Professor Ross McKinnon, Director of FCIC, has received $1 million to continue his role as the Beat Cancer Professorial Chair for Flinders University. Ross will continue to work on innovative prevention, early intervention and treatment strategies for all cancers through looking at optimising drug therapy in solid tumours.


Clinical Trial Enhancement Grant

Dr Ganessan Kichenadasse and Professor Chris Karapetis from FCIC, are co-investigators on a $280,000 Clinical Trial Enhancement Grant (Network (SACTN)) led by Dr Dagmara Poprawski from Country Health SA. This Network will introduce a clinical cancer trial model to Mount Gambier Hospital in an effort to address the gap in access and availability of therapy options in country areas. Flinders Medical Centre will act as the primary site for patients participating in cancer trials, and the Mount Gambier Hospital will act as the satellite site.

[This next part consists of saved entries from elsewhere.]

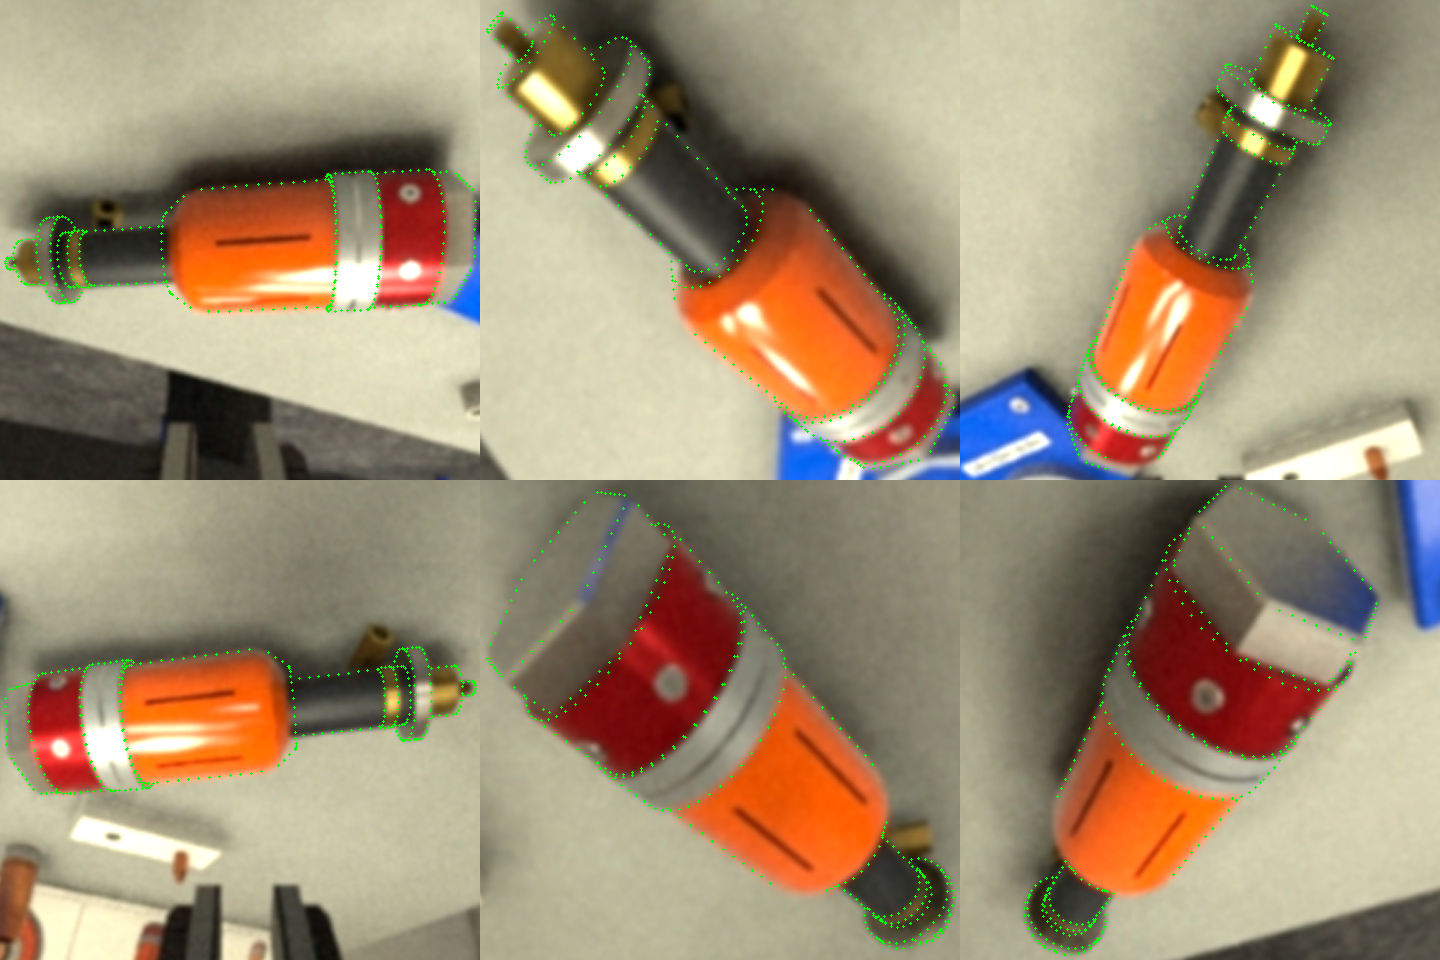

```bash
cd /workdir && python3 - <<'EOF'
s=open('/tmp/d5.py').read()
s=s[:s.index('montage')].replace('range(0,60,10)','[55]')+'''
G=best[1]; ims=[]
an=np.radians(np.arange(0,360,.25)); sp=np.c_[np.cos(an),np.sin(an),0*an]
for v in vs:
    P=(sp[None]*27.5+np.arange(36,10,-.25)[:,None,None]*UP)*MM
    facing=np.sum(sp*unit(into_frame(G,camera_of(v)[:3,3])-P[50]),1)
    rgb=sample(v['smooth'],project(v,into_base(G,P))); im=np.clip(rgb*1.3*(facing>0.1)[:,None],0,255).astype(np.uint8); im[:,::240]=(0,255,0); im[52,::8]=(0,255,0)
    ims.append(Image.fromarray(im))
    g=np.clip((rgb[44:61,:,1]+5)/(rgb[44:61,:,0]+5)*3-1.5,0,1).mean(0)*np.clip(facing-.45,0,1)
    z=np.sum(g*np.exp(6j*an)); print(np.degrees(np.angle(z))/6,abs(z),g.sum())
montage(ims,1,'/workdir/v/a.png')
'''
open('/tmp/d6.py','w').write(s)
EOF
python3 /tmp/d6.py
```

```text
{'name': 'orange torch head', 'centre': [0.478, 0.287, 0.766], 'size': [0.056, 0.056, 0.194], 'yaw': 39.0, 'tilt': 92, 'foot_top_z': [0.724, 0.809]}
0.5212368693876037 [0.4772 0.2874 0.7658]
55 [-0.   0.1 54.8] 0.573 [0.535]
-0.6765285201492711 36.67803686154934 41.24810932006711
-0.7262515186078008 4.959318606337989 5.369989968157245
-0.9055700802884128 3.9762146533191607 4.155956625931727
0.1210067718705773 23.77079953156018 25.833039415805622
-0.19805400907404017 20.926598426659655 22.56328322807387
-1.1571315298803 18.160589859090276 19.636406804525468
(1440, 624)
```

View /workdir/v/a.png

"It is hoped that a pilot project will demonstrate successful implementation, with high standard of governance and quality of care. This will allow a future roll out of other regional and rural cancer centre sites to be inducted into this model. The lessons learnt will ensure that future care can be delivered in a seamless, coordinated, and high standard manner, including conventional and trial therapies," said Dagmara.


Since 2011, Cancer Council SA has partnered with SA Health, The University of Adelaide, Flinders University, the University of South Australia, and South Australia’s flagship research facility, the South Australian Health and Medical Research Institute (SAHMRI) to fund Cancer Council’s Beat Cancer Project.